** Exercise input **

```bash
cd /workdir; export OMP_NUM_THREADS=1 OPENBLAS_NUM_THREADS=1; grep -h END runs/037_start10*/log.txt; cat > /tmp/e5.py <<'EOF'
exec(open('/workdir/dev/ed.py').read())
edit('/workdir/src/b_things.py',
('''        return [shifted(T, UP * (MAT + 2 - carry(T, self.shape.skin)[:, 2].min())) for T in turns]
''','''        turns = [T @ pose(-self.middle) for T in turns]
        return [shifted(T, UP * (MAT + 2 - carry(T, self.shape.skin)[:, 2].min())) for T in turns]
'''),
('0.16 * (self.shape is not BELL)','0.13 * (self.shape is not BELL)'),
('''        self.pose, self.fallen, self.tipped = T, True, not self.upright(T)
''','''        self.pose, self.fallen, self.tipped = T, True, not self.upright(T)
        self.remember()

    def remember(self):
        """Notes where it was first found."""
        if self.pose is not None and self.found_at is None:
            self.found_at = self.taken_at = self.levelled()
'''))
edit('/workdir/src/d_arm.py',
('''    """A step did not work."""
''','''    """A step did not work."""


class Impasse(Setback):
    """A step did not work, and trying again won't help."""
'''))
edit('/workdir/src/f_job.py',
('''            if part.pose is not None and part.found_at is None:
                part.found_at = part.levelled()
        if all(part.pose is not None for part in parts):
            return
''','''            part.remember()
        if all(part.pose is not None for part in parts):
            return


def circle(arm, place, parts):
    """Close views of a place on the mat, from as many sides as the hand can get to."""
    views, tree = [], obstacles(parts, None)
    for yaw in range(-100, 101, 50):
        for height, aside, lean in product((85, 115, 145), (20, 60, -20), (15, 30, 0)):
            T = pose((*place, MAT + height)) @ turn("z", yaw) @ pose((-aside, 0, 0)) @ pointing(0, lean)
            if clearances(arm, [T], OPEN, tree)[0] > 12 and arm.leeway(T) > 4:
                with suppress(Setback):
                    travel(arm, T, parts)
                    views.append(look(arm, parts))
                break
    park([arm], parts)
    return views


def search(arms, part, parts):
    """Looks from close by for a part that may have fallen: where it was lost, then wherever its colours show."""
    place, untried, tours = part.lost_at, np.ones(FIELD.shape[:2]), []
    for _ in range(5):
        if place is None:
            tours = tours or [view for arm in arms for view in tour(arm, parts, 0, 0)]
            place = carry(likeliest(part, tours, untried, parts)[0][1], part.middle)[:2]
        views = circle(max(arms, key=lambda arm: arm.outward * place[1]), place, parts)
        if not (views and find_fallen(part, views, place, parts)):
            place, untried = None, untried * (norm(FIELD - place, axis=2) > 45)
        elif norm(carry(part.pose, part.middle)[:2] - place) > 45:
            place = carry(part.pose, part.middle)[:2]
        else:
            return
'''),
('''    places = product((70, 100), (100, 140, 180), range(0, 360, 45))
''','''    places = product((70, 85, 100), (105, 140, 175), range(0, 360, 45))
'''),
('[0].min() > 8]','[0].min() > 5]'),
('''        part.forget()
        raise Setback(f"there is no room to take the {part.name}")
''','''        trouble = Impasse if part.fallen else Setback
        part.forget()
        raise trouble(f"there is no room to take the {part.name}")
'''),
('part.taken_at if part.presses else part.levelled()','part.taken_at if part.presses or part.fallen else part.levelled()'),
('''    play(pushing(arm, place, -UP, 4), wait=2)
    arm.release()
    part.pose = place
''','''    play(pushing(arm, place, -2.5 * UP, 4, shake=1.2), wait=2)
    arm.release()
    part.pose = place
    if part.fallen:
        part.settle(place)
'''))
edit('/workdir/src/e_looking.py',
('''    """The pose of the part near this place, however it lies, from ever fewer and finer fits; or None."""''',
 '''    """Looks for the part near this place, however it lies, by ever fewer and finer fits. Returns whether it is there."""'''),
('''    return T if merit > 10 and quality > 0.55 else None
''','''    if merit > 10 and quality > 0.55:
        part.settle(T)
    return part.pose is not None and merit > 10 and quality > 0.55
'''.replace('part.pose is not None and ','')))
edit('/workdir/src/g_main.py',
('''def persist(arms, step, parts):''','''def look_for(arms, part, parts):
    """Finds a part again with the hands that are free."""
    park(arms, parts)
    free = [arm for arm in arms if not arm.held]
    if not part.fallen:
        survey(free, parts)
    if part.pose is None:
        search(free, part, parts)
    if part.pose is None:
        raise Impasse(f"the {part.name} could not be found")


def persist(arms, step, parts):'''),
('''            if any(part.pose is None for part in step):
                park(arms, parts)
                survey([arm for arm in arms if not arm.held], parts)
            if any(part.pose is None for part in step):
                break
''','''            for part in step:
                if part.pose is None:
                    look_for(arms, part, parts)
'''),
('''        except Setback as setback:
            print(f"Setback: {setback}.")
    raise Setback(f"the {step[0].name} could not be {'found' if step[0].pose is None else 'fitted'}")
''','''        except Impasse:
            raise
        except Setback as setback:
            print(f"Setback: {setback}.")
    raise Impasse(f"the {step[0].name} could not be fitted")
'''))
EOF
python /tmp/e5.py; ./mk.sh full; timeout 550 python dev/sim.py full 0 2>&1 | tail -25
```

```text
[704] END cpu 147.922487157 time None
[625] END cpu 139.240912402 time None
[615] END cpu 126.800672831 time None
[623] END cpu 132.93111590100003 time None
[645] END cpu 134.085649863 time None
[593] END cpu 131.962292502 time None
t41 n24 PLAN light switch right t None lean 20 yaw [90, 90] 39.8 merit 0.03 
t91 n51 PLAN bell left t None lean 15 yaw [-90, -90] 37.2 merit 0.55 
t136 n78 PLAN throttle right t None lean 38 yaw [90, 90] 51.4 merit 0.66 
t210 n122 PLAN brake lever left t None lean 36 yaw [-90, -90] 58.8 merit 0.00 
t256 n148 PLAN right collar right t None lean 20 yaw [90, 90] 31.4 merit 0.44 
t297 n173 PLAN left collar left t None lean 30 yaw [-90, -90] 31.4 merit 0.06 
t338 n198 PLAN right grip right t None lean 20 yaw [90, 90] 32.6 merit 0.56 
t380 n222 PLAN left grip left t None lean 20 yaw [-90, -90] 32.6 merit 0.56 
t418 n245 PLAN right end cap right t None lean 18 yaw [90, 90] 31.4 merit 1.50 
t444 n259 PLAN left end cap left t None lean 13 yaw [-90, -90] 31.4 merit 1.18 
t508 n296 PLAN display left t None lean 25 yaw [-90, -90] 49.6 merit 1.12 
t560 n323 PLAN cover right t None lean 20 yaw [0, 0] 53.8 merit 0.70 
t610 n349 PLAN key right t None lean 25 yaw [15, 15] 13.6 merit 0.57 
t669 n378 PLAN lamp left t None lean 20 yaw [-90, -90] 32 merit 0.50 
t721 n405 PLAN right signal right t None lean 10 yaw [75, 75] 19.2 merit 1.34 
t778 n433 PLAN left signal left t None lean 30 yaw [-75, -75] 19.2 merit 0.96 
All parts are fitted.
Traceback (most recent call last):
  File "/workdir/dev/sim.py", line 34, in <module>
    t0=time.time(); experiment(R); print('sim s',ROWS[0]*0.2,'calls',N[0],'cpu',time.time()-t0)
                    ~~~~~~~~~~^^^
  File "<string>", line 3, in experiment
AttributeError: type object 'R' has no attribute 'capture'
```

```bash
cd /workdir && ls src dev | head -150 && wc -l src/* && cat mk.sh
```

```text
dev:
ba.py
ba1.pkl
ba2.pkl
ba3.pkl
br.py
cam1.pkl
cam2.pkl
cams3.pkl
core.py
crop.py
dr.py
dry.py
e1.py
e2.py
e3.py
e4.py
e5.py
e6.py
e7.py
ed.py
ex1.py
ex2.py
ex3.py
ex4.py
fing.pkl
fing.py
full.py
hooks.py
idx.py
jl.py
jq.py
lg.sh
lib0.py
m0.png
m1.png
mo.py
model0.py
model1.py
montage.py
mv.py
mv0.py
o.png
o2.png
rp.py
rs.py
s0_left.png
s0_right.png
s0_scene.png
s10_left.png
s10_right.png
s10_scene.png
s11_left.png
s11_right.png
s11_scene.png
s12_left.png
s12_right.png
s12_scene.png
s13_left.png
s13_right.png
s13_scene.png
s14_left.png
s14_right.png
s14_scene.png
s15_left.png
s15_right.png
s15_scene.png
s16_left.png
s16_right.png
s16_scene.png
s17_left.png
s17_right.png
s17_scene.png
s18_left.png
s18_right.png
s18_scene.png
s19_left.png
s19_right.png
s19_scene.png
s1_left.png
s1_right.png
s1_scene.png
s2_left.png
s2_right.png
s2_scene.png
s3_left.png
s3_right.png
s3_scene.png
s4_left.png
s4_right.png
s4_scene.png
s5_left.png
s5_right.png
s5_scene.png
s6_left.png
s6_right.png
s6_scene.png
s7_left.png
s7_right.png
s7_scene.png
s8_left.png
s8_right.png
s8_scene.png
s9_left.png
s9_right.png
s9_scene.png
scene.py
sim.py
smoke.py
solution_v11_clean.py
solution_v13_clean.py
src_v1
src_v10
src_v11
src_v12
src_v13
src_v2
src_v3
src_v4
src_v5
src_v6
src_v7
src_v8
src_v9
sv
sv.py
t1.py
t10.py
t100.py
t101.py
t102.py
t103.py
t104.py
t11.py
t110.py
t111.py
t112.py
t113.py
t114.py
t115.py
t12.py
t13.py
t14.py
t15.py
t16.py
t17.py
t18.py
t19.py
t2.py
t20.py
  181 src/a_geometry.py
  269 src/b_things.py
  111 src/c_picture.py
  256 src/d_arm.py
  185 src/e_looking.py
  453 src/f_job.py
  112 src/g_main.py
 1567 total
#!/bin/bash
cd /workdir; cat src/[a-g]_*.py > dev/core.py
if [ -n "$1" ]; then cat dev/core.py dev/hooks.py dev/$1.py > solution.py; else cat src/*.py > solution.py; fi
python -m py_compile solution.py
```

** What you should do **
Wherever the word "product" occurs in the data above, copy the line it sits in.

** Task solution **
        for height, aside, lean in product((85, 115, 145), (20, 60, -20), (15, 30, 0)):
('''    places = product((70, 100), (100, 140, 180), range(0, 360, 45))
''','''    places = product((70, 85, 100), (105, 140, 175), range(0, 360, 45))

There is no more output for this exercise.